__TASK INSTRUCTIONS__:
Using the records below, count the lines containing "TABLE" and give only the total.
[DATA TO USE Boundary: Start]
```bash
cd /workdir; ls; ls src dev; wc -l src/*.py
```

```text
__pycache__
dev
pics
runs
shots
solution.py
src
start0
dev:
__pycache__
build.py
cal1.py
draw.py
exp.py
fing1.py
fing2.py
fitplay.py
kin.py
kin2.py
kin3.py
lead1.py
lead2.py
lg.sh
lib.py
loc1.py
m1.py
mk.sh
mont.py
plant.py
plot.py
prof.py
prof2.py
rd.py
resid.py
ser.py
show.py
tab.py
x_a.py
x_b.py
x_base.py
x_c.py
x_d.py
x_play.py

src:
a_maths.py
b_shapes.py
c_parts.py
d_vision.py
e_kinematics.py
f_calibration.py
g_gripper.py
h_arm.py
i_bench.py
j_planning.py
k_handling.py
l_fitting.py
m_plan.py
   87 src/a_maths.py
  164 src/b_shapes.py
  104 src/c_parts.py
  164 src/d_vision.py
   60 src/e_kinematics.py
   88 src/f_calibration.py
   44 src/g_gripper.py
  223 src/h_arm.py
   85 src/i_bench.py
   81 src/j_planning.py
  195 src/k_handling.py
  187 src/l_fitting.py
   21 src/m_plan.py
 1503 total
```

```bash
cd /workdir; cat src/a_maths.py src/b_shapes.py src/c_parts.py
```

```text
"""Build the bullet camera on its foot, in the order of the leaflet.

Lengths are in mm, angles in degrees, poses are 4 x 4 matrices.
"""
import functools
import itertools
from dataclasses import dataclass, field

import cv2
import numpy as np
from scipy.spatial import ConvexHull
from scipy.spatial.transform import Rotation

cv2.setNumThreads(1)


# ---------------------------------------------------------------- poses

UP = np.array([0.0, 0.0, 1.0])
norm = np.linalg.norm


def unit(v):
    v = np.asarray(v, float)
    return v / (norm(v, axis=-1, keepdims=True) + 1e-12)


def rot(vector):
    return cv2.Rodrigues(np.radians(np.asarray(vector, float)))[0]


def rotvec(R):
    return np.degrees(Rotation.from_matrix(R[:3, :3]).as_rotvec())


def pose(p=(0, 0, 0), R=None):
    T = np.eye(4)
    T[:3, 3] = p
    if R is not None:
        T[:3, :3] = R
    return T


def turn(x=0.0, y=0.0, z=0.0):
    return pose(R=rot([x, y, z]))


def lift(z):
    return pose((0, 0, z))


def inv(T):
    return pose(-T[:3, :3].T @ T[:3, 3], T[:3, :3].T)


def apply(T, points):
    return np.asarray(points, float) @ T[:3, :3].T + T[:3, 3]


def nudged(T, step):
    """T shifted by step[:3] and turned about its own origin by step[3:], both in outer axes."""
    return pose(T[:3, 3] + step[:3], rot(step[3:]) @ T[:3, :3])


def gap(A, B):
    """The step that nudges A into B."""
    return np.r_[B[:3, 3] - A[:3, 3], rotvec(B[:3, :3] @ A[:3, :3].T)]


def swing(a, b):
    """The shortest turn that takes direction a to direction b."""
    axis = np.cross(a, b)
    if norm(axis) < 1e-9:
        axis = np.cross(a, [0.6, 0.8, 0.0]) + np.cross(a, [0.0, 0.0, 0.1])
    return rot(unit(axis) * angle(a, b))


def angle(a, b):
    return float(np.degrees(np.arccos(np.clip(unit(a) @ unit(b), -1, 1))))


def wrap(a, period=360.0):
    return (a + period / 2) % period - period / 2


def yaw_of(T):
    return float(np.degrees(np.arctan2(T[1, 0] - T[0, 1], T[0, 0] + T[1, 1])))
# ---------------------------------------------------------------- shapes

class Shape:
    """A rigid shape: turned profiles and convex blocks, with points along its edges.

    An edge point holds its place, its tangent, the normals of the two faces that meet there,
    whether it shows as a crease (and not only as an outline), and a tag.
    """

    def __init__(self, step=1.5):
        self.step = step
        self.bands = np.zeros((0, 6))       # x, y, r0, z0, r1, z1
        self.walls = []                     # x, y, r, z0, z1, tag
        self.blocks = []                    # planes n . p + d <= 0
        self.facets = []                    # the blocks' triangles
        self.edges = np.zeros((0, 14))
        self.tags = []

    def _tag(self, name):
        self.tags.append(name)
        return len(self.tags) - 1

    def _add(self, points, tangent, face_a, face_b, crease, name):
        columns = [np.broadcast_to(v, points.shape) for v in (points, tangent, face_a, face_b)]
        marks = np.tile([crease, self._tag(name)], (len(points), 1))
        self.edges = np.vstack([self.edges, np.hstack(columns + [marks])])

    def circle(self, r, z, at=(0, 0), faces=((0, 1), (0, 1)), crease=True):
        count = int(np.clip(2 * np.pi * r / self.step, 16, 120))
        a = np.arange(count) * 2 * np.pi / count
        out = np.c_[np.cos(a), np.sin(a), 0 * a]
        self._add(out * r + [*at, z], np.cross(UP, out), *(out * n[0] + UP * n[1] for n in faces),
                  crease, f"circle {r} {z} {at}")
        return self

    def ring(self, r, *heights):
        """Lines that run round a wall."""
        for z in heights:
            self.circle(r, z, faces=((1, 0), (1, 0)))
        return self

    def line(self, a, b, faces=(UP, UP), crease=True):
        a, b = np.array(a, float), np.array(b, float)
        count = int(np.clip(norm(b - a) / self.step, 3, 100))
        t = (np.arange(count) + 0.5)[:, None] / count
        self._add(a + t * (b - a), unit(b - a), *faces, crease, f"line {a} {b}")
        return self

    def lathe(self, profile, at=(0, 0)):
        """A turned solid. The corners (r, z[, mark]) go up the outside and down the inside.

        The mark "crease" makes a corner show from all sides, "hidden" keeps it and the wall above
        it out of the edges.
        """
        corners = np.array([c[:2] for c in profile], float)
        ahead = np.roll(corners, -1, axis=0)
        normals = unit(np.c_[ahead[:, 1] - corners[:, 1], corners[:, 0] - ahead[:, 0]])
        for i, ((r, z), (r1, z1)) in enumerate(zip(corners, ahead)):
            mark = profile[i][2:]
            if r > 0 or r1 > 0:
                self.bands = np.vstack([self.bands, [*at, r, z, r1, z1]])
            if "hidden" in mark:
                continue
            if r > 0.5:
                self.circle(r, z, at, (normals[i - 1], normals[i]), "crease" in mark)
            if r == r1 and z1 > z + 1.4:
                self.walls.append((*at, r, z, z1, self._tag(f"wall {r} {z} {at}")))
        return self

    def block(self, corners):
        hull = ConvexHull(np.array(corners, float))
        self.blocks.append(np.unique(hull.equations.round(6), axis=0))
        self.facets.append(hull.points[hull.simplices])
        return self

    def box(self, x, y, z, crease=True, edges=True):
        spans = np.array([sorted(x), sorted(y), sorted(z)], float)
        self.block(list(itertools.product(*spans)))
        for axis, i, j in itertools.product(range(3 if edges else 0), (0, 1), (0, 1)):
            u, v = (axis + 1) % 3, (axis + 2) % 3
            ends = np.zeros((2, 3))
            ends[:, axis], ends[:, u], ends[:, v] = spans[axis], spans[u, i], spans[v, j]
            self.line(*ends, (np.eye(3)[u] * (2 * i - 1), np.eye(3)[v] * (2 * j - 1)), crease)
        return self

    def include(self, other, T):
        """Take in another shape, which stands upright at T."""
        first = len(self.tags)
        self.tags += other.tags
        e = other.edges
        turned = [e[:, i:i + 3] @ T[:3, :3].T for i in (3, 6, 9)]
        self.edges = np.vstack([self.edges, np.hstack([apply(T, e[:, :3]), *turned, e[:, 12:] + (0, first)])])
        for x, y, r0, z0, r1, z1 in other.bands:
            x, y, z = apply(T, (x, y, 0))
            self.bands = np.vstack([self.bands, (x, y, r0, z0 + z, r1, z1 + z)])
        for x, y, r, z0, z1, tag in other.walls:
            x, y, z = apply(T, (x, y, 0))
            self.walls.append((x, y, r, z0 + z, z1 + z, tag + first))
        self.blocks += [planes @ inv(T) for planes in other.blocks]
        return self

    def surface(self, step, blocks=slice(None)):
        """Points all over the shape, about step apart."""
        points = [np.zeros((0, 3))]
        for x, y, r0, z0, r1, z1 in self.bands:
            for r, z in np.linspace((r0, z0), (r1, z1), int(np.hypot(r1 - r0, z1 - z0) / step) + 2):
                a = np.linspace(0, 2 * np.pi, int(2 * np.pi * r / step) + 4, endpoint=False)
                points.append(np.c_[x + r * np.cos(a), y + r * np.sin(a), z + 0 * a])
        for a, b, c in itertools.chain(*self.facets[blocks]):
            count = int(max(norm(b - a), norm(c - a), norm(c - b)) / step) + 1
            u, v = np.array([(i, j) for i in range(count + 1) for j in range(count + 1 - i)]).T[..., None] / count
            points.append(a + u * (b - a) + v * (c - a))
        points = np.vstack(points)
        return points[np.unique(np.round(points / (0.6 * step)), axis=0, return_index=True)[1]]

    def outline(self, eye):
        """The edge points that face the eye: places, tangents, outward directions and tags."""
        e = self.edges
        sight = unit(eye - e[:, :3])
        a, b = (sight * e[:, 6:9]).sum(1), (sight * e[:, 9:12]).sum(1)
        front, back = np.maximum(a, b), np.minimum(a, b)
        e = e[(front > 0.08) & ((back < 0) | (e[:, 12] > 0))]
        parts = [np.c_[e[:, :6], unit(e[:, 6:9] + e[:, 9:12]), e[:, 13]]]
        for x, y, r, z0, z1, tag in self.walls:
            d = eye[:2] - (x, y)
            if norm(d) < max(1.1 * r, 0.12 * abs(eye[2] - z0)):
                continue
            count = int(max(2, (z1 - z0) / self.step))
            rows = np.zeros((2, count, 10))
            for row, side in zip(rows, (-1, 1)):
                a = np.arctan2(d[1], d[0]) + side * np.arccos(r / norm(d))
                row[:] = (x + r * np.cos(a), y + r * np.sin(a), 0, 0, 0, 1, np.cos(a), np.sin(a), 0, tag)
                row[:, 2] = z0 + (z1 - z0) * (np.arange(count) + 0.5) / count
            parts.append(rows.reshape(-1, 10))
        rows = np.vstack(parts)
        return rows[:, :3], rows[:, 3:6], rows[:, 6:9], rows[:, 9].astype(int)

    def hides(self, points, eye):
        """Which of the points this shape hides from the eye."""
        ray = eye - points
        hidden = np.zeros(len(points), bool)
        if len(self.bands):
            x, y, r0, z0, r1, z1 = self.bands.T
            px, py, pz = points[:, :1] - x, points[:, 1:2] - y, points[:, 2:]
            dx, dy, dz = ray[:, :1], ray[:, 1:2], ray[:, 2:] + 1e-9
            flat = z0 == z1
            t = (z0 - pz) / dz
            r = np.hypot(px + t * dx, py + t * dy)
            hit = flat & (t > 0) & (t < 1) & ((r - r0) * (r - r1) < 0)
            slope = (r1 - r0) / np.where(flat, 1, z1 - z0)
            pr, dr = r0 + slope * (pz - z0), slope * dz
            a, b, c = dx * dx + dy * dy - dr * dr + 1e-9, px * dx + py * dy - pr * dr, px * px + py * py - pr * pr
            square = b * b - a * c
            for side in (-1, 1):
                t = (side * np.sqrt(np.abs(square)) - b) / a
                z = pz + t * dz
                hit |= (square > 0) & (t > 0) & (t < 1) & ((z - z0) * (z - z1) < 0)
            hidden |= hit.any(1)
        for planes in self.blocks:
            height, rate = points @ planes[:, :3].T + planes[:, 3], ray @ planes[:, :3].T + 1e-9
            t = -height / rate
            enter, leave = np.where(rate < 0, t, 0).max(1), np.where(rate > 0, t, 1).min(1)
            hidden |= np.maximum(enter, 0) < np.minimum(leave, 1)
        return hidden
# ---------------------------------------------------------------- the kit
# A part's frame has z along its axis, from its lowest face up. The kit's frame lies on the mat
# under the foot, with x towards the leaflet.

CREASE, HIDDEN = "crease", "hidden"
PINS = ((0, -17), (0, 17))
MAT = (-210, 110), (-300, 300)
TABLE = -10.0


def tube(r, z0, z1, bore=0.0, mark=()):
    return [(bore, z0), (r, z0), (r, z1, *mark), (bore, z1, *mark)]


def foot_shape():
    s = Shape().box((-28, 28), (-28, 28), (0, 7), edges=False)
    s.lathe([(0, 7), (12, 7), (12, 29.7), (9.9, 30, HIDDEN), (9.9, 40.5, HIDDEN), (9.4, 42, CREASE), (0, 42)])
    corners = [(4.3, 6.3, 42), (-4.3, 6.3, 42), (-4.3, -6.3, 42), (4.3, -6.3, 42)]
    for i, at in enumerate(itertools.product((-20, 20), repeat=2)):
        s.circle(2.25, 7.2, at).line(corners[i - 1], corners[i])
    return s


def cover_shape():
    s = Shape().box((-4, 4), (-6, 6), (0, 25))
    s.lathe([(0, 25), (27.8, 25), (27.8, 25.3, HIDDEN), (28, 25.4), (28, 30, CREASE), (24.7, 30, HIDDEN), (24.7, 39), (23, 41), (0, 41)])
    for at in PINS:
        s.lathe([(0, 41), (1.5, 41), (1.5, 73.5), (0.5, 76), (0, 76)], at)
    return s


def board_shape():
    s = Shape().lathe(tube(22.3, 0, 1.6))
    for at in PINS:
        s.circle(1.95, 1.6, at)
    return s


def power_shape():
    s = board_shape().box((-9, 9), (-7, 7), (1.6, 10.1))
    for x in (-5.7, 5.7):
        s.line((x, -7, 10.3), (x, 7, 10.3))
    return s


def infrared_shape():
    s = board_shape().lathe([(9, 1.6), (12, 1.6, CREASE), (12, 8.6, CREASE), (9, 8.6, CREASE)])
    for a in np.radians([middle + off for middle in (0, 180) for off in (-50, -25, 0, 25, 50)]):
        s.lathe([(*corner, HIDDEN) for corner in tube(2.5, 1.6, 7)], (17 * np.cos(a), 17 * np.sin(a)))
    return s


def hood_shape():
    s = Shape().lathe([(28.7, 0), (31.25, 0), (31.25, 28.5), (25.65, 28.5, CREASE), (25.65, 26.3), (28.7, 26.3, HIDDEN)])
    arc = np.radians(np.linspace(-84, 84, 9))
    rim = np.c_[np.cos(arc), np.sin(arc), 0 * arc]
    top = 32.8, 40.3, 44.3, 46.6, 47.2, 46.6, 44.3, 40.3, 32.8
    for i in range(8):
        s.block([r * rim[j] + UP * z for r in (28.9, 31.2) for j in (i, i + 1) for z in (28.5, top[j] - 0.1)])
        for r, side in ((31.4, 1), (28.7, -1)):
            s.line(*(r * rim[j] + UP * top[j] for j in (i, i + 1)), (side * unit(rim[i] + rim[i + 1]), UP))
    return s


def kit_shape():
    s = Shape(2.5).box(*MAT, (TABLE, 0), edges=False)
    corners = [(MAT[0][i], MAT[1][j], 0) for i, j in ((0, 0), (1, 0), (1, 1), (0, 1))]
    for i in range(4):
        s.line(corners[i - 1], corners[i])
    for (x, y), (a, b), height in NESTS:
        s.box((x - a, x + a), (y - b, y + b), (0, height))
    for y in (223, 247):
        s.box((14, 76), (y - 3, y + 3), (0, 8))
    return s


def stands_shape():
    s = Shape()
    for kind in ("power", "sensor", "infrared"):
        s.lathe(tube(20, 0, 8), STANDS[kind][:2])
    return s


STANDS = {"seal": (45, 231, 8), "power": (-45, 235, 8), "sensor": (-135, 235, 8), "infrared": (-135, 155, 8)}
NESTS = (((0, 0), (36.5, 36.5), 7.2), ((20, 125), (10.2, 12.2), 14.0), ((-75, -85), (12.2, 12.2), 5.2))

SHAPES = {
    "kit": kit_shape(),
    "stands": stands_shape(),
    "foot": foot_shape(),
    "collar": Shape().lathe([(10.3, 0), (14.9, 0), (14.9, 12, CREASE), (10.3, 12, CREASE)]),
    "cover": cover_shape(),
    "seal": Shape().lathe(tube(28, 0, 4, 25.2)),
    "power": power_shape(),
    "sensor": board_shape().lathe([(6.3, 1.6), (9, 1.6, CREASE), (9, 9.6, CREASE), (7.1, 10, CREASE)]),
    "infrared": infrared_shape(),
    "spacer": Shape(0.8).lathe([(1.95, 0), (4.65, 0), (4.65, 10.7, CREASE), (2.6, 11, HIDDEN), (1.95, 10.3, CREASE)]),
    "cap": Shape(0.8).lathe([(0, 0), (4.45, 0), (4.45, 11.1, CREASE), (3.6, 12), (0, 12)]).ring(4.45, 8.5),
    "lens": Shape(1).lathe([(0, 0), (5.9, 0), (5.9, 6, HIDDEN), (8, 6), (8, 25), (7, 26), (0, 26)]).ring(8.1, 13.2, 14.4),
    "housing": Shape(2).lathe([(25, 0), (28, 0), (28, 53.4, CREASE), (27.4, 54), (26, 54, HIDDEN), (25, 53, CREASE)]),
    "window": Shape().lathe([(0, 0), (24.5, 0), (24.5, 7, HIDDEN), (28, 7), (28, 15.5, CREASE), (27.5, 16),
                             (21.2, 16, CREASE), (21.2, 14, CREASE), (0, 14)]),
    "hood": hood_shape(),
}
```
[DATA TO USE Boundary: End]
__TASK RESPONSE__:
2